SUMMARY AND CONCLUSIONS Intergranular Stress Corrosion Cracking (IGSCC) is primarily electrochemical in nature as are the most effective mitigation measures. The coupling current provides a wealth of information concerning events that occur at the crack tip. The critical potential for IGSCC in sensitized Type 304 SS in high temperature aqueous solutions can be accounted for in terms of the dependence of the coupling current on the potential at the external surface remote from the crack mouth. The critical potential depends on the crack length, with E IGSCC becoming more positive with increasing length. All cracks must eventually die when E IGSCC > ECP.
Summary and Conclusions (cont.) Shifting the ECP to a sufficiently negative value reduces the coupling current and hence the IGSCC growth rate to the extent that it becomes negligible, signifying the critical potential. The coupling current and IGSCC growth rate may be reduced by decreasing the charge transfer impedance at the external surface provided that the molar ratio of H 2 to O 2 is greater than 2 (as achieved in hydrogen water chemistry), by increasing the charge transfer impedance at the external surface regardless of the molar ratio of H 2 to O 2, or by increasing the resistivity of the external environment (lowering the conductivity). These strategies are a direct manifestation of the fact that stress corrosion cracking falls within the framework of the differential aeration hypothesis, which requires strong coupling between the crack internal and external environments via the coupling current.
Summary and Conclusions (cont.) The CEFM has been combined with the radiolysis model, RADIOCHEM, and with the Mixed Potential Model, MPM, to produce powerful BWR simulation codes, DAMAGE- PREDICTOR, ALERT, and REMAIN. These codes predict coolant chemistry, ECP, and state point crack growth rate for any location in the coolant circuit and, in the case of ALERT and REMAIN, also predict accumulated damage along the Corrosion Evolutionary Path (CEP). Comparison of the predictions with plant data from the Leibstadt BWR (Switzerland) and from a BWR in Taiwan reveals excellent agreement. An even more advanced BWR code is under development, We have developed a somewhat similar code for predicting the electrochemistry of Pressurized Water Reactor (PWR) primary coolant circuits.

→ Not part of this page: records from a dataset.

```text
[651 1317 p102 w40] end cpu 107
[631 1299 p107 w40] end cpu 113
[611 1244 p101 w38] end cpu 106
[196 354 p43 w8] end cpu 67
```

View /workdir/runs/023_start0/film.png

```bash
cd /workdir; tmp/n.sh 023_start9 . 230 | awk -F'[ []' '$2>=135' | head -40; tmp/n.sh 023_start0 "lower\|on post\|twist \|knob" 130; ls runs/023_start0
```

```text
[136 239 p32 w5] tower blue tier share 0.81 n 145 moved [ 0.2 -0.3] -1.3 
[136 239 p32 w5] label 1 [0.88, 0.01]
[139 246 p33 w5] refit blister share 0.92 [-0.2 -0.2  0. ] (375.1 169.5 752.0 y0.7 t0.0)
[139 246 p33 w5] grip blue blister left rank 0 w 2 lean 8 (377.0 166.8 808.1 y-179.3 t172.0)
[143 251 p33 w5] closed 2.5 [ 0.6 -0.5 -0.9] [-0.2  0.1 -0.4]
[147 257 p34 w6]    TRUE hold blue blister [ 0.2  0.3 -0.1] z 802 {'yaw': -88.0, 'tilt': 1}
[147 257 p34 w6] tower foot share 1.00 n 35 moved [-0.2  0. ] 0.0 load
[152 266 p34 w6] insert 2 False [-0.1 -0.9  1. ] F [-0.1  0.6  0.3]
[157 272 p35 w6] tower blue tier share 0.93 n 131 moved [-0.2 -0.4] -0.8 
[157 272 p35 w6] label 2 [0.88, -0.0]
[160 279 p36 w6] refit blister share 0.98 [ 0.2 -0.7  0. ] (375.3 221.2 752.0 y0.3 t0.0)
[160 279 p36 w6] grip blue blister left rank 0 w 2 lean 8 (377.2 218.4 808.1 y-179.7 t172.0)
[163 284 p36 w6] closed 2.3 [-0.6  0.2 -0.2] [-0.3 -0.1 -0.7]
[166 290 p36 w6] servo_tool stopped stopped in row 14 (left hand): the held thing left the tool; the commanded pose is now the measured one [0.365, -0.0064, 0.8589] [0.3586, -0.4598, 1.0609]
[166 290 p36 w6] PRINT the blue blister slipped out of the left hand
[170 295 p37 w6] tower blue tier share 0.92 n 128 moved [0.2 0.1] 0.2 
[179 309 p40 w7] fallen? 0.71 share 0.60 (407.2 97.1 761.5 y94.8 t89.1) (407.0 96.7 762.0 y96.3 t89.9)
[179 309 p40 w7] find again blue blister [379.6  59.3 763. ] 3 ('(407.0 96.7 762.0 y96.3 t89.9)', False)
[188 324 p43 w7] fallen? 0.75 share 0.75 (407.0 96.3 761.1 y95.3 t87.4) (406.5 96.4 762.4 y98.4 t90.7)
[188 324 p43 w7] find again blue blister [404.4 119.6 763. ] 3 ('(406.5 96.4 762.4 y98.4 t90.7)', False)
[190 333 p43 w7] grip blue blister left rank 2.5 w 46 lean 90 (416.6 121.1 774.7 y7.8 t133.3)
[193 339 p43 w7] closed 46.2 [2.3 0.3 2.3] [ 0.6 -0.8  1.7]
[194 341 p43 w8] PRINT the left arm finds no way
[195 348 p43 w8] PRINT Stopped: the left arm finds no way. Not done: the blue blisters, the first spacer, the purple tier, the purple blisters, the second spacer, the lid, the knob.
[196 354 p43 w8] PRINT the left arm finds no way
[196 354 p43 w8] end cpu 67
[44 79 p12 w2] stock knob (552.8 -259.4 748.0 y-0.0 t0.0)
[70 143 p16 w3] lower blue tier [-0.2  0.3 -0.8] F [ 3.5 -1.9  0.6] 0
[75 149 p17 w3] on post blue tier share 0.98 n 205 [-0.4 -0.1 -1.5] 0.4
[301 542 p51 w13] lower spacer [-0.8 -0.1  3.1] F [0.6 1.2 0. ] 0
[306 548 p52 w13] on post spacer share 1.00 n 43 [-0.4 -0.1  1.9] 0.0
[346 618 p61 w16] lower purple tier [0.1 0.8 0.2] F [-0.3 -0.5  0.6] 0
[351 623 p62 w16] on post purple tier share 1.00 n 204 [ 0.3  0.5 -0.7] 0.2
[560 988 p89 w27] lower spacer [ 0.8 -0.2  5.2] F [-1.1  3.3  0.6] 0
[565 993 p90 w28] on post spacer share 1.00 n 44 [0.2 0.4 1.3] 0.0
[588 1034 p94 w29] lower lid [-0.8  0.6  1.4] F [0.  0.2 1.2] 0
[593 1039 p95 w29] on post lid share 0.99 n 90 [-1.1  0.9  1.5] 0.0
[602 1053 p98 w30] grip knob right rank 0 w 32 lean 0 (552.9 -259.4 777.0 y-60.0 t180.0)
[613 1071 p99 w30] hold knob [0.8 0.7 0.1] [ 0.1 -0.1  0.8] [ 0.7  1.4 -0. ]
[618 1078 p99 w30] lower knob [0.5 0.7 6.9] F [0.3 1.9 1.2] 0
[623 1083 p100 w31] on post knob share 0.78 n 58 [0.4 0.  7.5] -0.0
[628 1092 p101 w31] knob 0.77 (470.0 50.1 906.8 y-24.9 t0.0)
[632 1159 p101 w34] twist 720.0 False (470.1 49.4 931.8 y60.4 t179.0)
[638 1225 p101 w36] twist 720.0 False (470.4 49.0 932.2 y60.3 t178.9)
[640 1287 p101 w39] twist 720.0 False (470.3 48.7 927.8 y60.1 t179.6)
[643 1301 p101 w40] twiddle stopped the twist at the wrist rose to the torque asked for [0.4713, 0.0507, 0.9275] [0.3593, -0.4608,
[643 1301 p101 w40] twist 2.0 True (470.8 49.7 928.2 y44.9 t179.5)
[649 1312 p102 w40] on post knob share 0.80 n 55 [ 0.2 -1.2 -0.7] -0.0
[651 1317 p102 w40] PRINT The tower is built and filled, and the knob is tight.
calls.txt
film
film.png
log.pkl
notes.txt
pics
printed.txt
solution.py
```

ACKNOWLEDGEMTS The author gratefully acknowledges the contributions made to this work by the following: Professor Mirna Urquidi-Macdonald, Pennsylvania State University. Dr. George R. Engelhardt, OLI Systems Inc and Adjunct Professor, Pennsylvania State University. Dr. T.-K. Yeh, National Tsing-Hua University, Taiwan, former student. Dr. Iouri Balachov, SRI International, Menlo Park, CA. Amit Jian, former MS student at Penn State. HanSang Kim, Penn State, current Ph.D. student. Department of Energy and SRI International for financial support.